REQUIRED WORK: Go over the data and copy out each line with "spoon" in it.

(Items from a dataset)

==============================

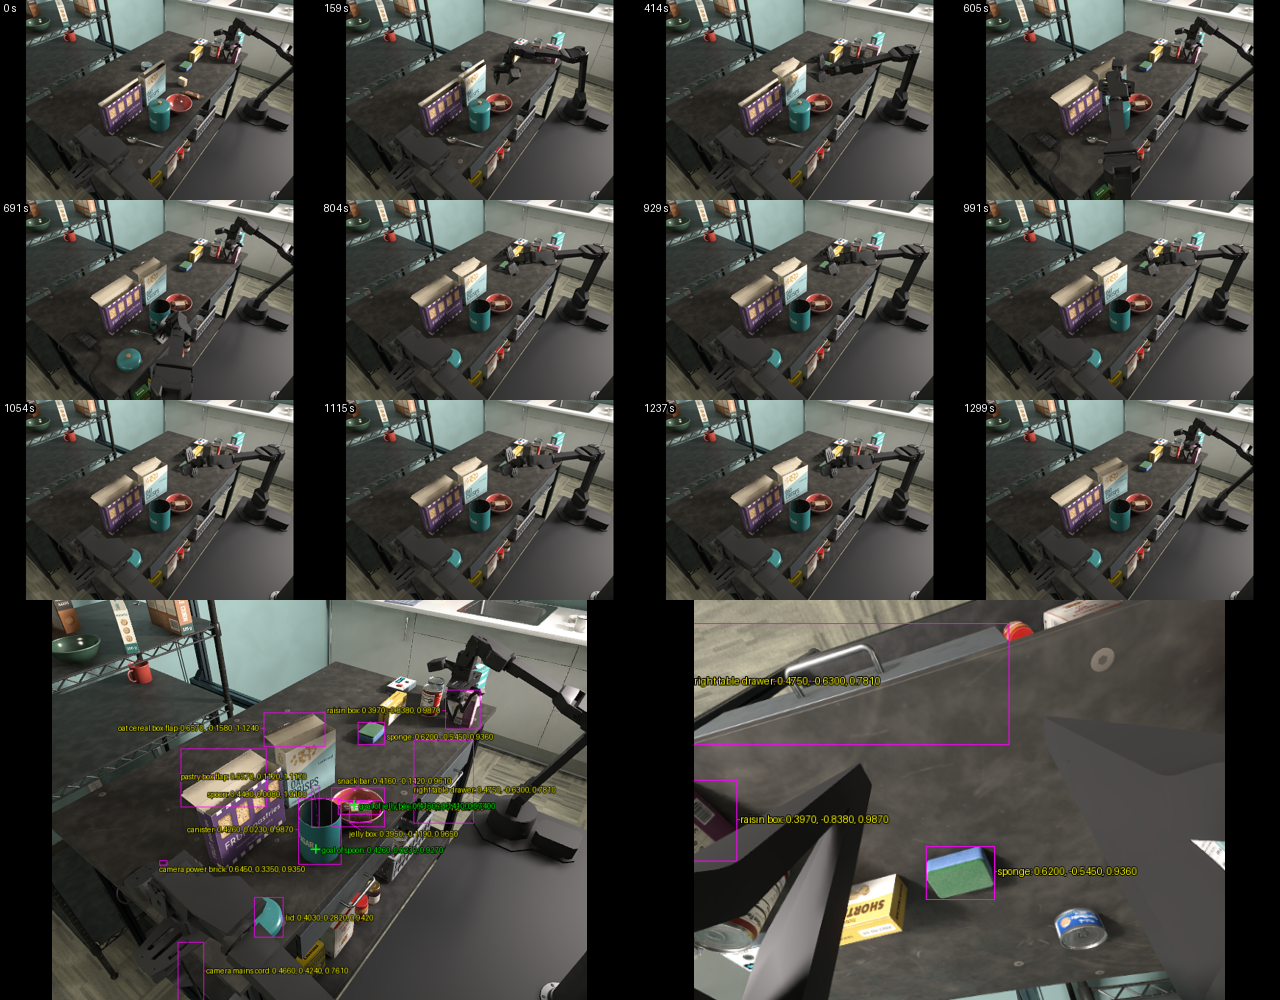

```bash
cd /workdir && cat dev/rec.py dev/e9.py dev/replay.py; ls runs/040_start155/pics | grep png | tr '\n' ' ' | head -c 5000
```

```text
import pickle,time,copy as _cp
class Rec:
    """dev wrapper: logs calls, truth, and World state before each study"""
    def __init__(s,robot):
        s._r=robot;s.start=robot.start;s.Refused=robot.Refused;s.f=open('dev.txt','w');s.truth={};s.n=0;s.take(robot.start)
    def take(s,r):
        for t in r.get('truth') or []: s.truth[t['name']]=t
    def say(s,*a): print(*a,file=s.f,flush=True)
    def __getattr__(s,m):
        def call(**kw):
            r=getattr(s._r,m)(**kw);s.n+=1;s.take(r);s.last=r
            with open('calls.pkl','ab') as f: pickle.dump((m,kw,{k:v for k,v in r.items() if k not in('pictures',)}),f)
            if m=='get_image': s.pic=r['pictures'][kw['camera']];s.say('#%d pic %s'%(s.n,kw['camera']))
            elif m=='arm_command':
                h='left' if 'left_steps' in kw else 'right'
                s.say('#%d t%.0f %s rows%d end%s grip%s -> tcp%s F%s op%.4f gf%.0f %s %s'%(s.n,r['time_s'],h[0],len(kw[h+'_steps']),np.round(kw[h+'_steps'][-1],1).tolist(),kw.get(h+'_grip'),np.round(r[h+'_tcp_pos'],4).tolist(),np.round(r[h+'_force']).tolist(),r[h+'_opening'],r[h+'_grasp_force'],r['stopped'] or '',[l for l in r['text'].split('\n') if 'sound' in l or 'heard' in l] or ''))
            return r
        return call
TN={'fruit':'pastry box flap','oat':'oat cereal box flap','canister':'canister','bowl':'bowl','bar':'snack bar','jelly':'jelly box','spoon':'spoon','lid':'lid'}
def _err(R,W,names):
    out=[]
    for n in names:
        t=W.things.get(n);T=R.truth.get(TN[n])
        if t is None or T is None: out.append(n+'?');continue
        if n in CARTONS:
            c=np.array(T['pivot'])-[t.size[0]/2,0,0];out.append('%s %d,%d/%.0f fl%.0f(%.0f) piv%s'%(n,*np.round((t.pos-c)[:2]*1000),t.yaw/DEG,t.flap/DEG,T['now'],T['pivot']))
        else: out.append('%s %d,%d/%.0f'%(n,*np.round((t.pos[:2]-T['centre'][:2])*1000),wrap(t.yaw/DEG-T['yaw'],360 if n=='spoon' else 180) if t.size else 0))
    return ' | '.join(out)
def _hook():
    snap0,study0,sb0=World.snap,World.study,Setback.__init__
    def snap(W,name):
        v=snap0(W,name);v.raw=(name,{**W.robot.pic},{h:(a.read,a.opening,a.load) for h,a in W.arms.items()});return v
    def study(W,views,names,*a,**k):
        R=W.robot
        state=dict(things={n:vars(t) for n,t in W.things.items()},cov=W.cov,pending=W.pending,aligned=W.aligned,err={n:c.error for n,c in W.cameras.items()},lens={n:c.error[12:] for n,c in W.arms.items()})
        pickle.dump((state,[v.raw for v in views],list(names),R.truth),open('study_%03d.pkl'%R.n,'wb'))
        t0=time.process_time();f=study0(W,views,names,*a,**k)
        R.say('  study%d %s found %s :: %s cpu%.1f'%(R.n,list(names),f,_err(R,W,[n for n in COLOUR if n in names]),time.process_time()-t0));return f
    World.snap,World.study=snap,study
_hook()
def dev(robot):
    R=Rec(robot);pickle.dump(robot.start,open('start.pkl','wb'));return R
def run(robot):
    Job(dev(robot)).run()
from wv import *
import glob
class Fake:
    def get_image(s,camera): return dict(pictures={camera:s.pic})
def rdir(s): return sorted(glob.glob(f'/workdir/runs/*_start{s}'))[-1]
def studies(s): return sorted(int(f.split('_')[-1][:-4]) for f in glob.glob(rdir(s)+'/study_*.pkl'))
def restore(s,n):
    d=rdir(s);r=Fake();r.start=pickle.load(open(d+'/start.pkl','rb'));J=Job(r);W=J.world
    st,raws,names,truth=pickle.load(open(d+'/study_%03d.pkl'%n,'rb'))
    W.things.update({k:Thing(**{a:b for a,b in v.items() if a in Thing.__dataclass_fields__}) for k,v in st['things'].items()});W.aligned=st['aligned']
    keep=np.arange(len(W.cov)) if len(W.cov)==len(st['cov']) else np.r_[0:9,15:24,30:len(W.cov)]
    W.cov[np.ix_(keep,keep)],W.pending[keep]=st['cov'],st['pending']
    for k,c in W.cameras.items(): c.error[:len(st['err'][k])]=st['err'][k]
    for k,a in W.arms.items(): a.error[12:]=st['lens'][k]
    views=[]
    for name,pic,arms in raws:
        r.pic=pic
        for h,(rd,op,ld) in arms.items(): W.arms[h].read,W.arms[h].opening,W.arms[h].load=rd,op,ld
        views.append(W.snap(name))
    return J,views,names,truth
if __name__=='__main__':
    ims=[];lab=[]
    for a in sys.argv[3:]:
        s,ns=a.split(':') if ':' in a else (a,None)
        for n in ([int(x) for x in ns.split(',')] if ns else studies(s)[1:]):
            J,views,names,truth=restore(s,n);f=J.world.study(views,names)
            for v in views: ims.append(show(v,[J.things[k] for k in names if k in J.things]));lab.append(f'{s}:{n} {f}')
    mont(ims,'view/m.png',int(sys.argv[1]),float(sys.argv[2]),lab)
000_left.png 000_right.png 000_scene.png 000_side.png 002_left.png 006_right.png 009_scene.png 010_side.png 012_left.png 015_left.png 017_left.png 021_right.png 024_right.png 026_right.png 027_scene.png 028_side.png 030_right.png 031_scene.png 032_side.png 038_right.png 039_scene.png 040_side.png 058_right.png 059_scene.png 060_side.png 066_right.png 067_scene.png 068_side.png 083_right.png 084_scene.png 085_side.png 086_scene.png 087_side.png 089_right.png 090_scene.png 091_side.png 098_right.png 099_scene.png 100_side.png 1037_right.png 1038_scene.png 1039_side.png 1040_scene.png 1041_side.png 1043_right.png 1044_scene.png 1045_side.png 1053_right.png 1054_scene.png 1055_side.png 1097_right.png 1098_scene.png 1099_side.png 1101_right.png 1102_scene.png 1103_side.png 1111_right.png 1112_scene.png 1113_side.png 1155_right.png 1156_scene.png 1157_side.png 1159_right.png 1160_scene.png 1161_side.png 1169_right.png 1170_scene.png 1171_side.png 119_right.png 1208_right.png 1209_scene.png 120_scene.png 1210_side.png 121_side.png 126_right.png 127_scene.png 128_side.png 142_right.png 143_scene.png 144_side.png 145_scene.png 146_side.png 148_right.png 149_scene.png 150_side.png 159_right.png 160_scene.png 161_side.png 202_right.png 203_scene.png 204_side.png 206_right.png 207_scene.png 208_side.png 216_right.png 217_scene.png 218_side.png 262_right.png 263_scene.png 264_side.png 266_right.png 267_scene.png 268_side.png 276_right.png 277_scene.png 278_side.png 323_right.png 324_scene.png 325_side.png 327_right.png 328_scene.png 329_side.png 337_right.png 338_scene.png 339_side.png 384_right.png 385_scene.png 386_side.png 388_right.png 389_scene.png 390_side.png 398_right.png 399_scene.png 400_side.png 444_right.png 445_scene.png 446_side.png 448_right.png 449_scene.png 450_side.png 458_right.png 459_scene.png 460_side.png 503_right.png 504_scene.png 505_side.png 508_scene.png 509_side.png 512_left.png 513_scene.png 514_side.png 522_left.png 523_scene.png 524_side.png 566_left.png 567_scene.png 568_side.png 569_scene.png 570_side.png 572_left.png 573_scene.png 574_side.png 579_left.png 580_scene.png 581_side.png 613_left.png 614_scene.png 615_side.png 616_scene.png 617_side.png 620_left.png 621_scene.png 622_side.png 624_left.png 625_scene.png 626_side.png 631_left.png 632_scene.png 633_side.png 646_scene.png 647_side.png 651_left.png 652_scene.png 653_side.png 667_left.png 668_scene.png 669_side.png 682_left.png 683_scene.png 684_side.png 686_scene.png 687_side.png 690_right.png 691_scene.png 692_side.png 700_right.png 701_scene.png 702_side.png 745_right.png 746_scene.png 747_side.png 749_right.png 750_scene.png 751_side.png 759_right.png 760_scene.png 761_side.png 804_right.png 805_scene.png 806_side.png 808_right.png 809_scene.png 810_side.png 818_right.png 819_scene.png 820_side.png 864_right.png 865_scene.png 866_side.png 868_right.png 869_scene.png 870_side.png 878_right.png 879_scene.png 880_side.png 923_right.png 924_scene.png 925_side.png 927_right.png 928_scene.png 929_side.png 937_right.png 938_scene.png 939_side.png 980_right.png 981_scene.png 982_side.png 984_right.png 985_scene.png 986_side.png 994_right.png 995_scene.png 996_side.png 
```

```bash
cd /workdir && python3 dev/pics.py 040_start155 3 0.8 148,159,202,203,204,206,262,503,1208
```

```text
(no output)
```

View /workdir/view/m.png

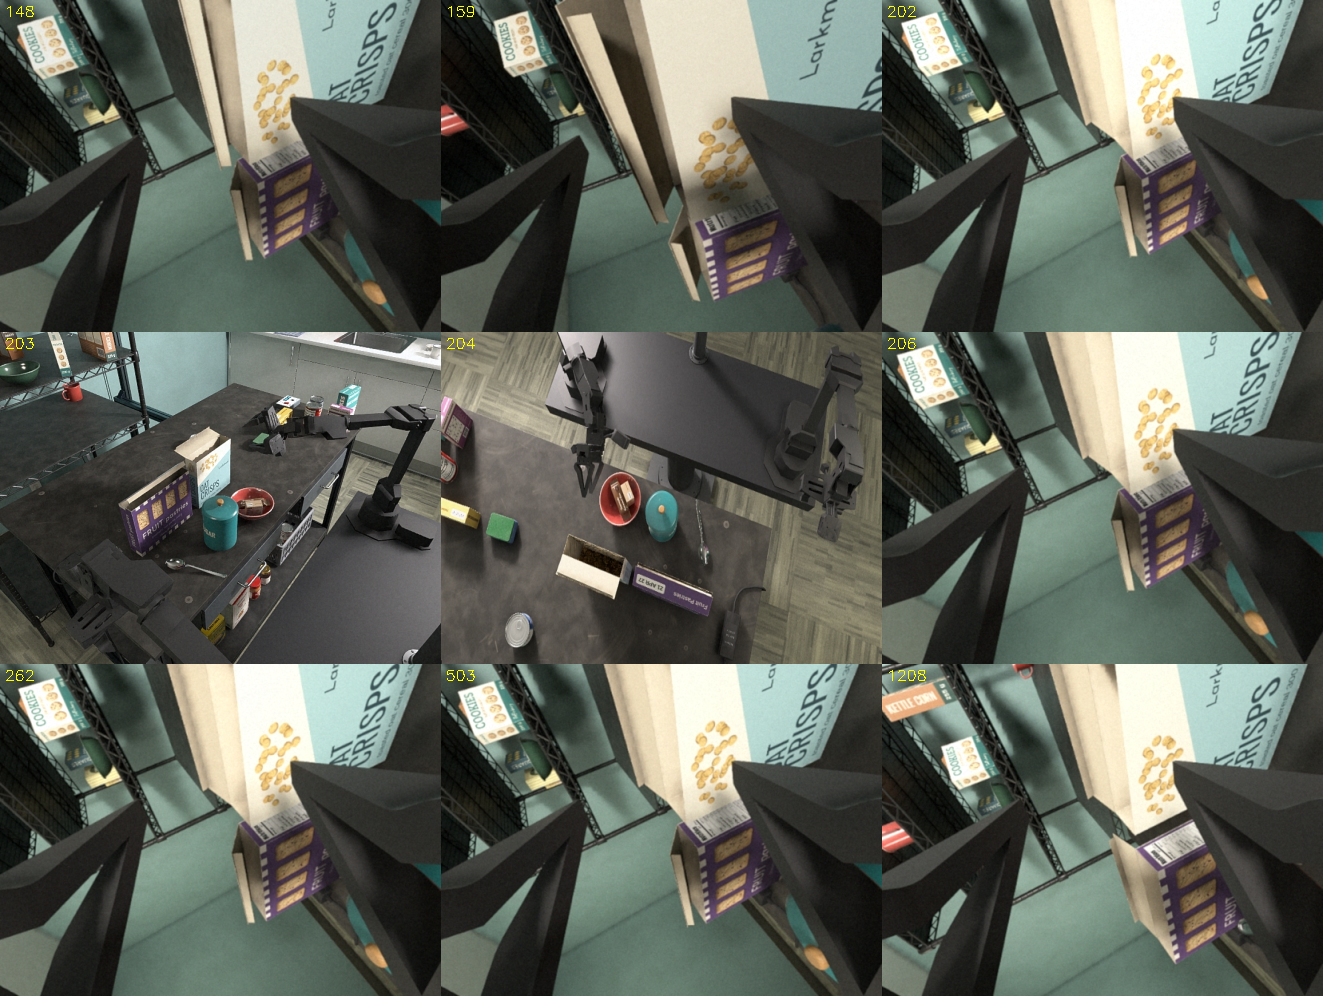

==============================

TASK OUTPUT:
TN={'fruit':'pastry box flap','oat':'oat cereal box flap','canister':'canister','bowl':'bowl','bar':'snack bar','jelly':'jelly box','spoon':'spoon','lid':'lid'}
        else: out.append('%s %d,%d/%.0f'%(n,*np.round((t.pos[:2]-T['centre'][:2])*1000),wrap(t.yaw/DEG-T['yaw'],360 if n=='spoon' else 180) if t.size else 0))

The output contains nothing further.